Analog. Traditional frame grabbers that convert analog signals to digital still have their place in machine vision applications. They offer stability and support long cable lengths. Entry-level analog frame grabbers feature off-the-shelf video decoder chips for digitizing the color or monochrome video signal in NTSC/RS-170 or PAL/CCIR formats. Non-standard analog formats can be supported with higher-end frame grabbers, but you will need to configure your card to recognize the camera’s video signal.

LVDS. A digital interface based on an analog signal format, in that image data is transferred in raster form. Transmission and cable lengths are similar to that supported by Camera Link

Camera Link. Camera Link technology’s high-performance and standard cabling revolutionized machine vision a few years ago. Based on LVDS, Camera Link is also raster-based and operates in a number of modes. A Base mode video acquisition card features a single deserializer chip and supports a maximum data rate of 2.04 Gbps. In Medium mode, with two chips, the maximum data rate is 4.08 Gbps. Finally, Full mode, with three chips, the maximum data rate is 5.44 Gbps. For all modes the maximum cable length is 10m.

IEEE 1394 or ‘FireWire’. This network link was developed by Apple and the IEEE in the late 1990s. Now in its second revision, IEEE 1394b has a peak transmission rate of 800 Mbps. Its cable length depends on the medium. Copper wire tolerates a maximum 4.5m cable, but plastic and/or optical fibres can handle longer lengths without data loss. Data transmission is packet-based and bi-directional. Generic adapter cards are used to stream the image data to system memory instead of a video acquisition board.
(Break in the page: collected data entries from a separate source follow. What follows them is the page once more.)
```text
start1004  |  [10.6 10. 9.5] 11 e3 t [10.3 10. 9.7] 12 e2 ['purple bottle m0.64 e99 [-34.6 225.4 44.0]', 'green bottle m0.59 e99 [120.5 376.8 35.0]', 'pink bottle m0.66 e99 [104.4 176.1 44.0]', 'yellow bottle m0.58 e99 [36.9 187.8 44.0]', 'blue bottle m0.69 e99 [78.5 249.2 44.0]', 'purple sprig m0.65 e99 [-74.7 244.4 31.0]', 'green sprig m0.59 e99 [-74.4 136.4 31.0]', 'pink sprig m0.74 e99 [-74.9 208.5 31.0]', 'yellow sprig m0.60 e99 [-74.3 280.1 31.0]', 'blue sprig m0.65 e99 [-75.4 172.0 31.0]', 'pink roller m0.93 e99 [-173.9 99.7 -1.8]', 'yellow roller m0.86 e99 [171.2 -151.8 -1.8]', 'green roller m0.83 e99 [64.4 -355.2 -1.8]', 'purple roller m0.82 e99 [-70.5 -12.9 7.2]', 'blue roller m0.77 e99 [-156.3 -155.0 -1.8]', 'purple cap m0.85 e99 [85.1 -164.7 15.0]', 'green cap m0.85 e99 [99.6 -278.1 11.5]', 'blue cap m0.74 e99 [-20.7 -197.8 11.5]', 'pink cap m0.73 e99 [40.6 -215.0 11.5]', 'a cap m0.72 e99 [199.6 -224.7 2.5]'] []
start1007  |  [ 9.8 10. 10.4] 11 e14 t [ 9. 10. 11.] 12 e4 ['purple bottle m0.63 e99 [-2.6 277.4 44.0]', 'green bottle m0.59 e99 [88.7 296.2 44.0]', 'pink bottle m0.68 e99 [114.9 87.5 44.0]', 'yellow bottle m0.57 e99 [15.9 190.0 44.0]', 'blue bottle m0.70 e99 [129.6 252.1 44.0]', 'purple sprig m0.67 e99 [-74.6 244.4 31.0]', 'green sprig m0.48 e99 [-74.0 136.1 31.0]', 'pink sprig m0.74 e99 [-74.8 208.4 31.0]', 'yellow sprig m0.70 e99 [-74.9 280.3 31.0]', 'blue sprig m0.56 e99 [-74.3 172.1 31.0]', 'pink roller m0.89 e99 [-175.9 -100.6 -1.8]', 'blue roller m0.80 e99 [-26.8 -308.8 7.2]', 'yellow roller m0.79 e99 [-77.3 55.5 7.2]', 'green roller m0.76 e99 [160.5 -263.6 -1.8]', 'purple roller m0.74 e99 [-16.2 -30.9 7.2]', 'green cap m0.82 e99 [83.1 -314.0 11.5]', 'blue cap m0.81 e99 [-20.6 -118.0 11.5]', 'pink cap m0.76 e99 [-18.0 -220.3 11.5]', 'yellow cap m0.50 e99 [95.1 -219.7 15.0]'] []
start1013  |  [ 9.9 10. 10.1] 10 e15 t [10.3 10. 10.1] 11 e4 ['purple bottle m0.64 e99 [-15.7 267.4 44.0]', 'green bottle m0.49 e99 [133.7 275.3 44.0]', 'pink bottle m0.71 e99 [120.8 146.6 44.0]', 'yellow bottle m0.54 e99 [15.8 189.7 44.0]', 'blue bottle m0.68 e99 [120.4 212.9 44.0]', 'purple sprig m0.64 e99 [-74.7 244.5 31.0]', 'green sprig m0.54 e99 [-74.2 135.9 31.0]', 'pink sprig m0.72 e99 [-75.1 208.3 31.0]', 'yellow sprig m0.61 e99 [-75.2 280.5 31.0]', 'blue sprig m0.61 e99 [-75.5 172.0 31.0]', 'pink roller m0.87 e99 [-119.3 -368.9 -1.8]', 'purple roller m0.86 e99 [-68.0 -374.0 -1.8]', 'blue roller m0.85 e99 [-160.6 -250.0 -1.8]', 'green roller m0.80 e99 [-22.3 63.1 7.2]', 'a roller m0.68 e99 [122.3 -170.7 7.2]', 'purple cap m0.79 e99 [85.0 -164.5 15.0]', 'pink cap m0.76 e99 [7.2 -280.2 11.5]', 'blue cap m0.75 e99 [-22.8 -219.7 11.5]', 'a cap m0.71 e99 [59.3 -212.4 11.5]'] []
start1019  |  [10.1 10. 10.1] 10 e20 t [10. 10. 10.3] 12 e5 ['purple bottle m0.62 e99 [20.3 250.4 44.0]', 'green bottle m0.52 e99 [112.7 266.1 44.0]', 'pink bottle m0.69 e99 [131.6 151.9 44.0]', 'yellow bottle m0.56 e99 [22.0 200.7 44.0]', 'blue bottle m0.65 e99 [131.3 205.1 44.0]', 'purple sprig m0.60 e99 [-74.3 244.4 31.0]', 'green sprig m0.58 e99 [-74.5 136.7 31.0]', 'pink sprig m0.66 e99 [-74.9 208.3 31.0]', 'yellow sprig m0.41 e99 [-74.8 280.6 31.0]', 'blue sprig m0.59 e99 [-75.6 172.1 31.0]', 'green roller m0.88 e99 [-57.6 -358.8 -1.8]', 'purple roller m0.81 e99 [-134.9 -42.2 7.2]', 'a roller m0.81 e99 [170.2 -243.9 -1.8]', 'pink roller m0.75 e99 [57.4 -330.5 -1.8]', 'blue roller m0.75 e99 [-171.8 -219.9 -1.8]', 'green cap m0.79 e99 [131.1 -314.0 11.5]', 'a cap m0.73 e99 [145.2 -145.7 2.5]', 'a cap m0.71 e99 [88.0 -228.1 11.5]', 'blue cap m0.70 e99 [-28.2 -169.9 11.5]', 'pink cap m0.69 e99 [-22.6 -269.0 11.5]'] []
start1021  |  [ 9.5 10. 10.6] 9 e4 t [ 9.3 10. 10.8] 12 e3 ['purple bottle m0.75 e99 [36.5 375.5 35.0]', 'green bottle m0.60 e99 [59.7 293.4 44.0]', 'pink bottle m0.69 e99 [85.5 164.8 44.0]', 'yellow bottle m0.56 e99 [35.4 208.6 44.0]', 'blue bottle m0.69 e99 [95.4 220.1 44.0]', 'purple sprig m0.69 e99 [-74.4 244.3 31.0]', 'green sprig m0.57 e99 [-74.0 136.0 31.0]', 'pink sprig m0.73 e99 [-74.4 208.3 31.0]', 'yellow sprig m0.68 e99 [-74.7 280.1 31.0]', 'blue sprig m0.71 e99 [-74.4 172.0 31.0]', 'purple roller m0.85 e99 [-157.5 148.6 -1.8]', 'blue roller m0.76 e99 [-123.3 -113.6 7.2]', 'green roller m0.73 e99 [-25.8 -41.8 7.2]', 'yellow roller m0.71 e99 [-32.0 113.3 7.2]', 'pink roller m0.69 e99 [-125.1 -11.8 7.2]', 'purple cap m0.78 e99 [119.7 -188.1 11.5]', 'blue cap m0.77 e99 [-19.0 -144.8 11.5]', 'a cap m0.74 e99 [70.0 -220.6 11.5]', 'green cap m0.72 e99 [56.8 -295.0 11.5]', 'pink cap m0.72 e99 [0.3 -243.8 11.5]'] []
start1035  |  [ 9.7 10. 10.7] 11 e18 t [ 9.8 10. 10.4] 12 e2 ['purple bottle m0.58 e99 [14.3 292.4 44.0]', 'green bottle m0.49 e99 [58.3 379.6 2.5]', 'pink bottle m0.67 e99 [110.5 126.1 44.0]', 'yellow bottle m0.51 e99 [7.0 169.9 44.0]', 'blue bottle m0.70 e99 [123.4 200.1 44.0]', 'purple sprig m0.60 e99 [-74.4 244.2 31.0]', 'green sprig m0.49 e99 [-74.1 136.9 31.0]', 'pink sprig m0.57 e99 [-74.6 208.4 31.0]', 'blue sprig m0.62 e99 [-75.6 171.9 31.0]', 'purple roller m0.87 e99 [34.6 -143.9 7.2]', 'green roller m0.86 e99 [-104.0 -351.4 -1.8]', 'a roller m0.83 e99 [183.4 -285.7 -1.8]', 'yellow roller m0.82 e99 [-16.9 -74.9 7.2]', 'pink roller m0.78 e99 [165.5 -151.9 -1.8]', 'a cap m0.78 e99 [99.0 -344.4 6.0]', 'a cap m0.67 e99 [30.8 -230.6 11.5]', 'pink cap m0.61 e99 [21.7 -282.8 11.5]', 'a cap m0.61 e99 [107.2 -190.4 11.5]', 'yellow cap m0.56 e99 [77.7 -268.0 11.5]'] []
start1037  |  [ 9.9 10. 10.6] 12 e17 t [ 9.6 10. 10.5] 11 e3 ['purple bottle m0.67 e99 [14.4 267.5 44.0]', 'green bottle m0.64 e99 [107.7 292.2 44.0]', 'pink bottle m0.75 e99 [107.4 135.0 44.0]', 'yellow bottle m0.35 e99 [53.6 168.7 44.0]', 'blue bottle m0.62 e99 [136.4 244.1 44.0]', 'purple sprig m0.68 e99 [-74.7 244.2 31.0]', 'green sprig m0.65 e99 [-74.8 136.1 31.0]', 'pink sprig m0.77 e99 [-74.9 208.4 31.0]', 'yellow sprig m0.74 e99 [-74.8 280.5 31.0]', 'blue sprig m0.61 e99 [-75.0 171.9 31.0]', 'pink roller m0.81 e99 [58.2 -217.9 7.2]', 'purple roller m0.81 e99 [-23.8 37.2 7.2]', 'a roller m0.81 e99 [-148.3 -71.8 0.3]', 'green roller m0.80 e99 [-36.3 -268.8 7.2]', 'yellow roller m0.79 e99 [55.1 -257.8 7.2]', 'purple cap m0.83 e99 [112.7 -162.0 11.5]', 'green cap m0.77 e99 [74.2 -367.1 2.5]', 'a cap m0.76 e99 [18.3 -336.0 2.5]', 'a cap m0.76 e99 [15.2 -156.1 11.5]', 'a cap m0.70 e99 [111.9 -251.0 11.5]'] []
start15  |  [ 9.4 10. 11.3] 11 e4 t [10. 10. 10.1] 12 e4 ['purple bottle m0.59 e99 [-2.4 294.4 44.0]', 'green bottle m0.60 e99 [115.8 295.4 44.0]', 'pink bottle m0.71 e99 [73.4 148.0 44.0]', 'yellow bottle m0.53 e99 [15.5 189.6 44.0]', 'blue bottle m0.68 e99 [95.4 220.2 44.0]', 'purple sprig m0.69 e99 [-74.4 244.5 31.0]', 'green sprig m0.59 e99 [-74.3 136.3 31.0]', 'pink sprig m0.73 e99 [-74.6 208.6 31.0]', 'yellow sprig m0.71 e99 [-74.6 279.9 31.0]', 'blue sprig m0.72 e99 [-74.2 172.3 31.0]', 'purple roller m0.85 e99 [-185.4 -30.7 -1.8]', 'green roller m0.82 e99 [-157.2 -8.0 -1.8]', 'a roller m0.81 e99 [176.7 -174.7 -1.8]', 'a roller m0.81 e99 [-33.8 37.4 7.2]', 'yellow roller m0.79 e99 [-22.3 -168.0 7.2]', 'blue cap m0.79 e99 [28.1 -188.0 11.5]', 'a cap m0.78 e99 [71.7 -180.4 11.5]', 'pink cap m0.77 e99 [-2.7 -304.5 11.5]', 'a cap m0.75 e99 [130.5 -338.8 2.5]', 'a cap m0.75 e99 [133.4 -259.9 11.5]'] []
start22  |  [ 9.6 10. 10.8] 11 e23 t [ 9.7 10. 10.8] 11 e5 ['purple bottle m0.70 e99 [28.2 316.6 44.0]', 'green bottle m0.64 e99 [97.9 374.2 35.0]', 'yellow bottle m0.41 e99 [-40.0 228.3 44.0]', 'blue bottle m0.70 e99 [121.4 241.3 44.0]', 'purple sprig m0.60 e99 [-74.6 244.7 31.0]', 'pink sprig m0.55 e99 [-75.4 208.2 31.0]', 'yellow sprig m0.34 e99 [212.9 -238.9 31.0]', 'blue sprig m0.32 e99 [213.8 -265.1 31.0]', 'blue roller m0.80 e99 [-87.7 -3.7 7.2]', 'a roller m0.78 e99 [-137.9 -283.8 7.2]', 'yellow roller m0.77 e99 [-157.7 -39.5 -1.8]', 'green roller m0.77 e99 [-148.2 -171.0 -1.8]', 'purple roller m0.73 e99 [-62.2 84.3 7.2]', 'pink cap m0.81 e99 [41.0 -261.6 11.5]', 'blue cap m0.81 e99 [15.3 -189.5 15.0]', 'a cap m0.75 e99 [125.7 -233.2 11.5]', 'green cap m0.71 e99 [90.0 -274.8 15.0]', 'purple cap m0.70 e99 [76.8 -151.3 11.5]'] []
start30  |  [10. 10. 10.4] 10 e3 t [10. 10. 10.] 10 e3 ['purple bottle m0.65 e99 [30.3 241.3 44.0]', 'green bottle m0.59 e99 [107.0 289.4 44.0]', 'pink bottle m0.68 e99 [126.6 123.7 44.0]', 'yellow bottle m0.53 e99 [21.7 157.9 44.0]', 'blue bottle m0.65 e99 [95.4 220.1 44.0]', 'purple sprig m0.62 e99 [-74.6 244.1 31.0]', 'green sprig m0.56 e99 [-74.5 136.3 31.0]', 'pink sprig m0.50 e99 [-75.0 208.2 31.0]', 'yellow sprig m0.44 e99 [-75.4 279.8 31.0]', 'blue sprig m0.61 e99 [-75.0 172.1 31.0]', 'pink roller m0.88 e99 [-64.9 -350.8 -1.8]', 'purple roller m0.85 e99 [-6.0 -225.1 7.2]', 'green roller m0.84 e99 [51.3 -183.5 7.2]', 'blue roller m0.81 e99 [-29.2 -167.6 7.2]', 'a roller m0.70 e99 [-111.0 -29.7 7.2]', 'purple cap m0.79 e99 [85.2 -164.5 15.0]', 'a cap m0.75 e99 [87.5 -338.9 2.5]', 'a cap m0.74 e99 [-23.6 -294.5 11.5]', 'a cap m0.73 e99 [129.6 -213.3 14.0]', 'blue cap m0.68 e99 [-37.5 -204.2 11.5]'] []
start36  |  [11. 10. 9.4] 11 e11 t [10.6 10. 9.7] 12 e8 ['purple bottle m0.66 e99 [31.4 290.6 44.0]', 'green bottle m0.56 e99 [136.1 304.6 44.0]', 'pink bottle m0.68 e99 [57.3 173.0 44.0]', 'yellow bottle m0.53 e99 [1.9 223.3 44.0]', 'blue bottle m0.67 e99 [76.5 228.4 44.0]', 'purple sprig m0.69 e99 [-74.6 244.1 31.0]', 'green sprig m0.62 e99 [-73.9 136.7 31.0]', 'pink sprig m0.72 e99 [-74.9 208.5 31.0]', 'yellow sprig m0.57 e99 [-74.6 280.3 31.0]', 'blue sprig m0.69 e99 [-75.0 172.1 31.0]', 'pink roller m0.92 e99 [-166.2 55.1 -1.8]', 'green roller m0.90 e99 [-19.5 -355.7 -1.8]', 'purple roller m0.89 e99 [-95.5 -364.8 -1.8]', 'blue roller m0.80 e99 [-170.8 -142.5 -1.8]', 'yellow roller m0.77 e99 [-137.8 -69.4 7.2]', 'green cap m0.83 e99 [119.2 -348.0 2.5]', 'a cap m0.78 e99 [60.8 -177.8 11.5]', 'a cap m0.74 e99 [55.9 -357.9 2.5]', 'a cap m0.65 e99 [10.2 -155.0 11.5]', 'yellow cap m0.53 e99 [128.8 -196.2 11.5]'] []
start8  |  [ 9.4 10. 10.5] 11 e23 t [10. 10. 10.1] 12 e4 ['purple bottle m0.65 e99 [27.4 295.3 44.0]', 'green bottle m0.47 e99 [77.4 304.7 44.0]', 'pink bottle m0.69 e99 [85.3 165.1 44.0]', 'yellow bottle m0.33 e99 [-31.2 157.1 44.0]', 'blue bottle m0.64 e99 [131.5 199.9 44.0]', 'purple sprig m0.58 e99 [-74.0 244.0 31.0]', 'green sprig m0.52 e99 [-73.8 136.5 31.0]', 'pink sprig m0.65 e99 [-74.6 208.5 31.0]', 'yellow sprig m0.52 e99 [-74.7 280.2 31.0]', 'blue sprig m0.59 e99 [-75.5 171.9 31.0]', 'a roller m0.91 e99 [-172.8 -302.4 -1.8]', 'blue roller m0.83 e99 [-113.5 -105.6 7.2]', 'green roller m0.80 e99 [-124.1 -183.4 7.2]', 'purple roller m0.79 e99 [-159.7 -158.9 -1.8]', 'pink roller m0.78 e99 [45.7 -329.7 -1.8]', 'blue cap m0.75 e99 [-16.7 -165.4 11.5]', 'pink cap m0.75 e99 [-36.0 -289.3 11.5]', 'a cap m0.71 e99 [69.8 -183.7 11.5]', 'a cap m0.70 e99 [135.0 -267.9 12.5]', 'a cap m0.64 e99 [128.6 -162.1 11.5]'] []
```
Gigabit Ethernet (GbE). Like IEEE 1394b, GbE is a network-link that is ready for a big splash on the imaging/machine vision scene. As its name implies, GbE transfers data at a peak rate of 1Gbps over a maximum distance of 100m. GbE cameras connect to a standard Network Interface Card (NIC) to stream the image data to system memory. The Automated Imaging Association recently released a machine vision protocol standard for Gigabit Ethernet, GigE Vision, and Matrox Imaging was among the first imaging vendors to support this protocol standard on current products.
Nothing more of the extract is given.